STF HC 217067 AgR
CIVILAGRAVO REGIMENTAL EM HABEAS CORPUS. TRÁFICO, ASSOCIAÇÃO PARA O TRÁFICO DE DROGAS E POSSE ILEGAL DE ARMA DE FOGO DE USO PERMITIDO. NULIDADE DA AÇÃO PENAL. INOCORRÊNCIA. REEXAME DO CONJUNTO PROBATÓRIO. INADEQUAÇÃO DA VIA ELEITA.

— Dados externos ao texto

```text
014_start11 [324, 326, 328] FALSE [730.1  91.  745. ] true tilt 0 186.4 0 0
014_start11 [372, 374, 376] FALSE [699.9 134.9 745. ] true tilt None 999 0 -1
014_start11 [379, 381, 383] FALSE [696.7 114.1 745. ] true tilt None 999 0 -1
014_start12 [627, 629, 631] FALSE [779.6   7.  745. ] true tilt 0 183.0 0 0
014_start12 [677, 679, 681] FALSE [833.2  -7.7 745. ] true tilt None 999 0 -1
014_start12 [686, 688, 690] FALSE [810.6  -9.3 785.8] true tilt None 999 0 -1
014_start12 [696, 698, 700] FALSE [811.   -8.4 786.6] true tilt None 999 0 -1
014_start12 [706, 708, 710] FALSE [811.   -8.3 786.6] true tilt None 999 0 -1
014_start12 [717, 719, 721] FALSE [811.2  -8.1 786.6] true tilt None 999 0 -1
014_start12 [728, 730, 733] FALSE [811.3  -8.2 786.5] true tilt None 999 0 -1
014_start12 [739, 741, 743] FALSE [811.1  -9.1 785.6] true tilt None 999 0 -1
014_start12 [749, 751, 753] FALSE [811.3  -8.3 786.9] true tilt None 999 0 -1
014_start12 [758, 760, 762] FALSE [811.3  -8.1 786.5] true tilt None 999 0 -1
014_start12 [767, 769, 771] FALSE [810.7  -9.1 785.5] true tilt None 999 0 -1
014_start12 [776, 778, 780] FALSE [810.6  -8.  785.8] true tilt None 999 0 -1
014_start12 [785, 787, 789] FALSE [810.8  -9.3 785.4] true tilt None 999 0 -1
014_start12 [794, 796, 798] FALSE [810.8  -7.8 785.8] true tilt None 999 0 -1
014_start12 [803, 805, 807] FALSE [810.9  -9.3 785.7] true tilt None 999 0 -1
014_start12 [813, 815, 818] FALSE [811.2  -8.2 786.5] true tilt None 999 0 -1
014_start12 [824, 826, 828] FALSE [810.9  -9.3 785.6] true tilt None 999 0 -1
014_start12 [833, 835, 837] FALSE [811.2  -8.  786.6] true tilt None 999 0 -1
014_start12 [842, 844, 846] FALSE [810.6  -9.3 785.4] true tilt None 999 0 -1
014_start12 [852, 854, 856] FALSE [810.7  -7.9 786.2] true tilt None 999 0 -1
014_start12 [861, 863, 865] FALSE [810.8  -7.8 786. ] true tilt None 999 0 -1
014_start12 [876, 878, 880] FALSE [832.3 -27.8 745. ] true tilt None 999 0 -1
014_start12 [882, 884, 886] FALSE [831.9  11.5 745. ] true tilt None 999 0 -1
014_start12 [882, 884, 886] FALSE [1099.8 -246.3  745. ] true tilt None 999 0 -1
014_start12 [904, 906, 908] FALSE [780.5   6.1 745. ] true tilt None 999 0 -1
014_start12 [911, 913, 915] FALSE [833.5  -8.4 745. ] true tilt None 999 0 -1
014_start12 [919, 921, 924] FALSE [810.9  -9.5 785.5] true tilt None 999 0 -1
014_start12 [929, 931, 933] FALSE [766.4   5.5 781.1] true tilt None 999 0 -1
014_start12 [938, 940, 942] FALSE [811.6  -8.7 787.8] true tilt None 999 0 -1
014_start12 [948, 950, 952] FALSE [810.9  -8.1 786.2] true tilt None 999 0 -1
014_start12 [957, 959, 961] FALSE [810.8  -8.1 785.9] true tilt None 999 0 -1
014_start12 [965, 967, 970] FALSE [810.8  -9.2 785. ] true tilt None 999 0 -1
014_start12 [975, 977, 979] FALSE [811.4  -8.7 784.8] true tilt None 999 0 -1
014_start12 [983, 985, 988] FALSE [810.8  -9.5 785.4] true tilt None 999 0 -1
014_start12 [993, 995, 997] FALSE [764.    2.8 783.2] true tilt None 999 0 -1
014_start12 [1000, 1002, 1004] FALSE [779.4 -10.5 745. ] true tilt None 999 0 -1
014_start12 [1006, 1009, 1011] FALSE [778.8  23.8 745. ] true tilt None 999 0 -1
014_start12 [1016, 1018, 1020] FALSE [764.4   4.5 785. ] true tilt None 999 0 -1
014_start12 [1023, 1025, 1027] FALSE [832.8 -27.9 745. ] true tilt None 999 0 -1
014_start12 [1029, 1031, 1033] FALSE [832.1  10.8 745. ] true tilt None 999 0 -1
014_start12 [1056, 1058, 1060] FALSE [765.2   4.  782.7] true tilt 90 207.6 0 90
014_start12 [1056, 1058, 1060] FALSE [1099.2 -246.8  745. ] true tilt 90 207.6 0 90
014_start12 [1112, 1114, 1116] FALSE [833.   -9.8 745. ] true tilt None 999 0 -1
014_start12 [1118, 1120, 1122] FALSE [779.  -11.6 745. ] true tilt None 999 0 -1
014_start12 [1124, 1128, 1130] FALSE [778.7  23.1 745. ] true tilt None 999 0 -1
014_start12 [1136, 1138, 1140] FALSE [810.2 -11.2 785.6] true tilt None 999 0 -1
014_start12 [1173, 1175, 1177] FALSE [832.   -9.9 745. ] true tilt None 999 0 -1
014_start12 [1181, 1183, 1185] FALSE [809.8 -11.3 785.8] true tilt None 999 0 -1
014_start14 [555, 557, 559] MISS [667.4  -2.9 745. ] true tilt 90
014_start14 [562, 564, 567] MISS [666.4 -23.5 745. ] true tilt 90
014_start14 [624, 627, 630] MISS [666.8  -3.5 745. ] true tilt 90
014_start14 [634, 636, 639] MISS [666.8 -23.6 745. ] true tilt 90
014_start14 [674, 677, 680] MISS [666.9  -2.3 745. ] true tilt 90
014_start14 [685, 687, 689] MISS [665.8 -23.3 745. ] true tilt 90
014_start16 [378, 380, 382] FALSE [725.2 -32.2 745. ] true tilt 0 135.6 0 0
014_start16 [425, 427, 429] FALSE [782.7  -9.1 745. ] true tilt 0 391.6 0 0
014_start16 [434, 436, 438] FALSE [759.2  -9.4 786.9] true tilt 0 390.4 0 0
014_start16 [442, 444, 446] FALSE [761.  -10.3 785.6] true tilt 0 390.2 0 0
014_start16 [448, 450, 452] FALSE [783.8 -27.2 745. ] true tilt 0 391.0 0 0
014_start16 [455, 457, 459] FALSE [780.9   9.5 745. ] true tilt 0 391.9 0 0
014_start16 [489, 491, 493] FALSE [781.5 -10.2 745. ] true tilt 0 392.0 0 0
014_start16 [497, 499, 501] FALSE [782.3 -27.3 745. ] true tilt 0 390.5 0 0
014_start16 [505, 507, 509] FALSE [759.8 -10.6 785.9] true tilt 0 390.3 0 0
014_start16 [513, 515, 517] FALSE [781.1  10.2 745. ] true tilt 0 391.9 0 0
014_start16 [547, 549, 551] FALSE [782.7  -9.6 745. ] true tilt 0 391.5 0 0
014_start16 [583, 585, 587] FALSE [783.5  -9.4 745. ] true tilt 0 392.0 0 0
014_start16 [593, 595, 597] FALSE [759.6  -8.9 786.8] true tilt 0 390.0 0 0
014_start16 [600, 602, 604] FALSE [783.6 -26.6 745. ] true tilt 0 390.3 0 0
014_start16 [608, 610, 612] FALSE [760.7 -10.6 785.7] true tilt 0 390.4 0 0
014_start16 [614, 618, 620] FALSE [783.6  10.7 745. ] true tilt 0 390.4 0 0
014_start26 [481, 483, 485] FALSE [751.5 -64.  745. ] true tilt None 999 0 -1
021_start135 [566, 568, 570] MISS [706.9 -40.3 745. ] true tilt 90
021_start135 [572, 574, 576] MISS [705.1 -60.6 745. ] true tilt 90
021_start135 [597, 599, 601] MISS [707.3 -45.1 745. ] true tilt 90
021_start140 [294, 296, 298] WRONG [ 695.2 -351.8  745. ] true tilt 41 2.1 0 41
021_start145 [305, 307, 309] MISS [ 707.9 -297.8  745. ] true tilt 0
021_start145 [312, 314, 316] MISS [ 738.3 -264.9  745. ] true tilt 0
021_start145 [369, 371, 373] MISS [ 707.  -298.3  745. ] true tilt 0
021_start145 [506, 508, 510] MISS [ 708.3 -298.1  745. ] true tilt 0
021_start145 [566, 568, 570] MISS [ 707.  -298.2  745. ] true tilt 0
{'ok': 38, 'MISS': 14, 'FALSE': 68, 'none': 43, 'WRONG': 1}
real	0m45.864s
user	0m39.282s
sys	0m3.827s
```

1. O recebimento da peça acusatória não representa cognição exauriente sobre os fatos, mas mero juízo de delibação quanto à existência de crime e indício mínimo de autoria. É da competência do juiz processante, sob o crivo do contraditório e da ampla defesa, examinar os elementos de prova colhidos durante a instrução criminal e conferir definição jurídica adequada para os fatos apurados. O juízo antecipado desta CORTE SUPREMA a respeito do mérito da ação penal, em rigor, implicaria clara distorção das regras constitucionais de competências. Precedentes.
2. É inviável nesta via processual a análise do substrato fático que embasa a denúncia.
3. Esta CORTE já decidiu, reiteradas vezes, que a extinção anômala da ação penal, em Habeas Corpus, é medida excepcional, somente admissível quando prontamente identificável: (a) atipicidade da conduta; (b) ausência de indício mínimo de autoria ou existência do crime; ou (c) causa de extinção da punibilidade; o que não ocorre na espécie.
4. Agravo Regimental a que se nega provimento.